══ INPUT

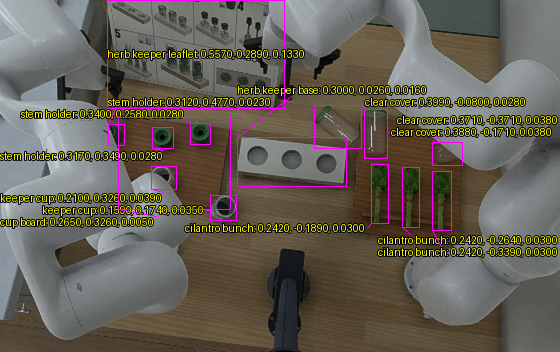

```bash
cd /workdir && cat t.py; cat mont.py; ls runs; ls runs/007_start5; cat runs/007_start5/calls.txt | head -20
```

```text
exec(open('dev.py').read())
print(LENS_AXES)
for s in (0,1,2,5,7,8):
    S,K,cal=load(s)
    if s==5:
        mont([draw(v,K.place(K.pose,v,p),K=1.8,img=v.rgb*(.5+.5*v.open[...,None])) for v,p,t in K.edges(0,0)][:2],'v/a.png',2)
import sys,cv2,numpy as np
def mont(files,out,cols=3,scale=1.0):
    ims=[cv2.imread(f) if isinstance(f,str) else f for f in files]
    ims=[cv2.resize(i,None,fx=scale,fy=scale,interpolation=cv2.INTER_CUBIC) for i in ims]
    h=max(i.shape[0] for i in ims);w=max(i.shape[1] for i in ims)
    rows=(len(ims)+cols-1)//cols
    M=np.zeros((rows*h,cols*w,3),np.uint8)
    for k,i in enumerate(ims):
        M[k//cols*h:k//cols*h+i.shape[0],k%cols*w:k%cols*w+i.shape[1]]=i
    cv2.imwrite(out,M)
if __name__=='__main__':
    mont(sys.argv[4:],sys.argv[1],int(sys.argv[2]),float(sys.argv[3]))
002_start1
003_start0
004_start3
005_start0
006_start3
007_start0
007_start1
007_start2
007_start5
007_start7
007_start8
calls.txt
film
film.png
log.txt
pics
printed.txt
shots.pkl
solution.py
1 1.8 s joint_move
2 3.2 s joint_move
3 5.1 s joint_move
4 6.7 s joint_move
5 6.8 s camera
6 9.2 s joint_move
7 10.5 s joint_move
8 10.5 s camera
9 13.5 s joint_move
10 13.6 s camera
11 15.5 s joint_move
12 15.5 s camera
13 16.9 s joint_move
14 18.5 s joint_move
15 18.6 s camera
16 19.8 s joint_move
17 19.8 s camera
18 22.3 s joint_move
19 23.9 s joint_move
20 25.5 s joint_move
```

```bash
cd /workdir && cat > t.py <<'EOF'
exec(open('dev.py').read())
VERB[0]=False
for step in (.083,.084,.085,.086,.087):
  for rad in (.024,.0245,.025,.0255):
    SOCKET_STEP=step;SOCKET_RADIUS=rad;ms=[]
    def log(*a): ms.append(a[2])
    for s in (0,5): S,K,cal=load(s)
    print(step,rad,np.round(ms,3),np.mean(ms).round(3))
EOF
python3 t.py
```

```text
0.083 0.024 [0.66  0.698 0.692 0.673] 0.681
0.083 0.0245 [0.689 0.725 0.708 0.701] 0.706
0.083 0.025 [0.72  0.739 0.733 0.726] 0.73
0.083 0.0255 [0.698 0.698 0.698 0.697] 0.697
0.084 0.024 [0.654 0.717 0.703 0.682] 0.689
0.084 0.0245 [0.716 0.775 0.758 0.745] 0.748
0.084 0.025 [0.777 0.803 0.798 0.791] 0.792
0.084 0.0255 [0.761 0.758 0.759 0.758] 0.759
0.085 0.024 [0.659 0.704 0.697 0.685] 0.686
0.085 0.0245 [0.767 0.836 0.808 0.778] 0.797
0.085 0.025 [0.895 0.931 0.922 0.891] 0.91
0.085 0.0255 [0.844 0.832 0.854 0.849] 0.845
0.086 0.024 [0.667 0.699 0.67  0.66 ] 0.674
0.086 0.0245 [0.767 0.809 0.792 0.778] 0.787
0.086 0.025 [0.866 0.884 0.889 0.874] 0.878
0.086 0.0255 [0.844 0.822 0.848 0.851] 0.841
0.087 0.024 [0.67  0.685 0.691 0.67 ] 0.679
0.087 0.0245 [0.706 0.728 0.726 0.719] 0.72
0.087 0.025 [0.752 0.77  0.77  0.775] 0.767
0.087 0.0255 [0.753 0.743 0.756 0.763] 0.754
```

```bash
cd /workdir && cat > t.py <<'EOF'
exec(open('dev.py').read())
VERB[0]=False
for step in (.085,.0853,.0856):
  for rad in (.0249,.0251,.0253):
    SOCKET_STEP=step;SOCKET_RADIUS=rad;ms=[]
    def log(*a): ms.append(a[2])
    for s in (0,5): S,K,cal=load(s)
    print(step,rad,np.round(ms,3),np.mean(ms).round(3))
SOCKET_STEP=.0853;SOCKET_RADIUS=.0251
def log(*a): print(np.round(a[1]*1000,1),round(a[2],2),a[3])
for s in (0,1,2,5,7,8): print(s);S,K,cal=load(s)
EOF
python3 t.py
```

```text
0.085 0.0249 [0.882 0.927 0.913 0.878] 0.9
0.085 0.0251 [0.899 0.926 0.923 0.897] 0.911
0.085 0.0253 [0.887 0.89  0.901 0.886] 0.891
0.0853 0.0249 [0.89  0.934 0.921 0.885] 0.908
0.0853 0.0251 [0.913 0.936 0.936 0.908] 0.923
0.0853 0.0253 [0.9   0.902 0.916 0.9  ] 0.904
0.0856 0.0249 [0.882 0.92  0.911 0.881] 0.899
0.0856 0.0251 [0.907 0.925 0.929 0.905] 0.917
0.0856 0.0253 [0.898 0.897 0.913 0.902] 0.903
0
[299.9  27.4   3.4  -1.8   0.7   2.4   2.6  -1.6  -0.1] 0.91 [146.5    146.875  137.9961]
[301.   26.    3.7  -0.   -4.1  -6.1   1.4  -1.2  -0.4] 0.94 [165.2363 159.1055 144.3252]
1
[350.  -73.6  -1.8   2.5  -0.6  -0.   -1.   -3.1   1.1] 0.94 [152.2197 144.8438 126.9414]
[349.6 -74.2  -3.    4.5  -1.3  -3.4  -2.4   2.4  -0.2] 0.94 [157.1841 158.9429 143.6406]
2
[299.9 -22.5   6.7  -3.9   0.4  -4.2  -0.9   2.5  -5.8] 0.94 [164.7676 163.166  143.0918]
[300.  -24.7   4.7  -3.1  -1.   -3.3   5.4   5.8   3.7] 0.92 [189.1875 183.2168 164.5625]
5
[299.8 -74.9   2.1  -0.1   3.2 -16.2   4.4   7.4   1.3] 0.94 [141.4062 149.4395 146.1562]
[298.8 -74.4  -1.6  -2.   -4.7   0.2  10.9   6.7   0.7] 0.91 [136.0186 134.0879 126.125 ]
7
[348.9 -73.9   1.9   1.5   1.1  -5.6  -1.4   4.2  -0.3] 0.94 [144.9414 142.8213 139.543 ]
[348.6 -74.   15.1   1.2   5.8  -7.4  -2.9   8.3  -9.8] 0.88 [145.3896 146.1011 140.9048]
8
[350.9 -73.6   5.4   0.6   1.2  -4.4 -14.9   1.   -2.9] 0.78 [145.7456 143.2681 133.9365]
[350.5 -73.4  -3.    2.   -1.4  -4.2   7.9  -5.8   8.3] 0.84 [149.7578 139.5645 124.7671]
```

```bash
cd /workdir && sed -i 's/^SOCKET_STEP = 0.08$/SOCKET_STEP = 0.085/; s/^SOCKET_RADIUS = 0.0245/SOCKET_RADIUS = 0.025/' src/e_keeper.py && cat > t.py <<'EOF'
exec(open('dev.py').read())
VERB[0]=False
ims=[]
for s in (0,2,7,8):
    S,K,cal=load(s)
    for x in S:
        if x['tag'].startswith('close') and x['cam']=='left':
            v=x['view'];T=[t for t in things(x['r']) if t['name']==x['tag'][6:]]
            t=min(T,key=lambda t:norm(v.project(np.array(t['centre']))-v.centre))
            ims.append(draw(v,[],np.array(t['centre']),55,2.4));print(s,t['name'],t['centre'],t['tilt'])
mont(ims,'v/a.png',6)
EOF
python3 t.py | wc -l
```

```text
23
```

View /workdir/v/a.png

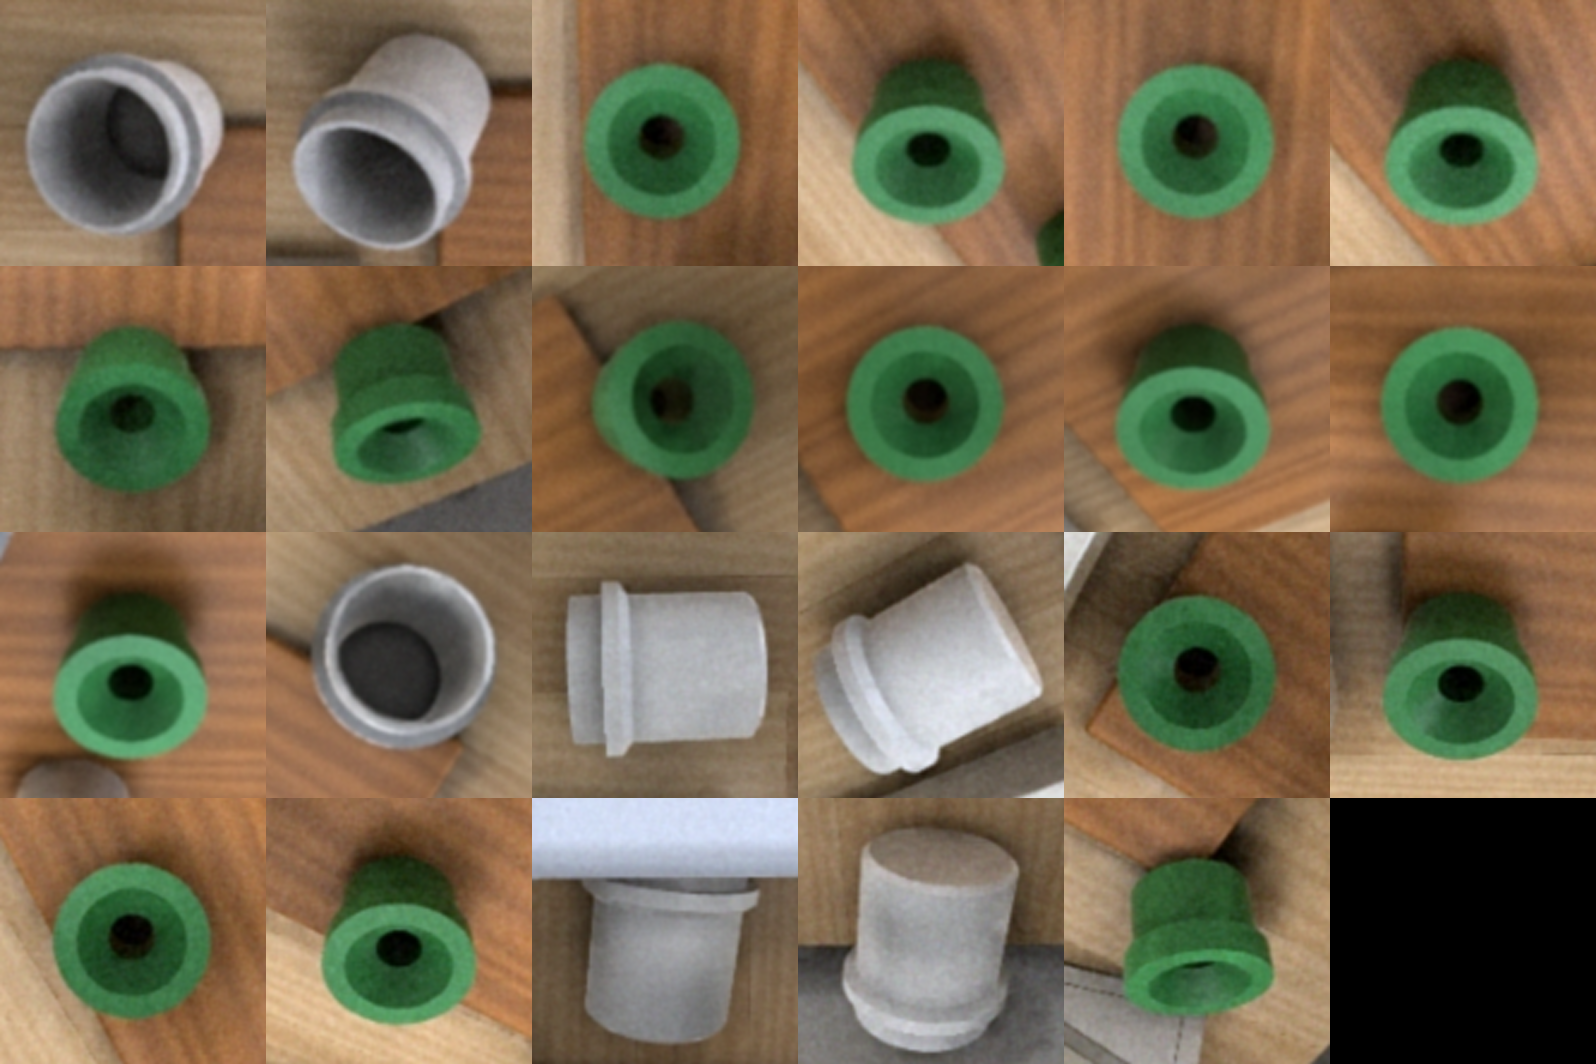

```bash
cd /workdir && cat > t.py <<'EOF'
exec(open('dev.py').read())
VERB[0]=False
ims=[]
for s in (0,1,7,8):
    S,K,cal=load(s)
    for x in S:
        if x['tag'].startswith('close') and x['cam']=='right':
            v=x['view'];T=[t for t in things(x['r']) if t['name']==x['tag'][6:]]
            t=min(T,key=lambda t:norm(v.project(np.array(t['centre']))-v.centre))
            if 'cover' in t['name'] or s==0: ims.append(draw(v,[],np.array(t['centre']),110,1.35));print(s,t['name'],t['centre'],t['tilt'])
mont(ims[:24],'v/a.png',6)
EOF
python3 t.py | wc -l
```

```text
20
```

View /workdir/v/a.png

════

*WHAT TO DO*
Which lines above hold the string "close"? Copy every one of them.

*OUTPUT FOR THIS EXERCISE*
        if x['tag'].startswith('close') and x['cam']=='left':
        if x['tag'].startswith('close') and x['cam']=='right':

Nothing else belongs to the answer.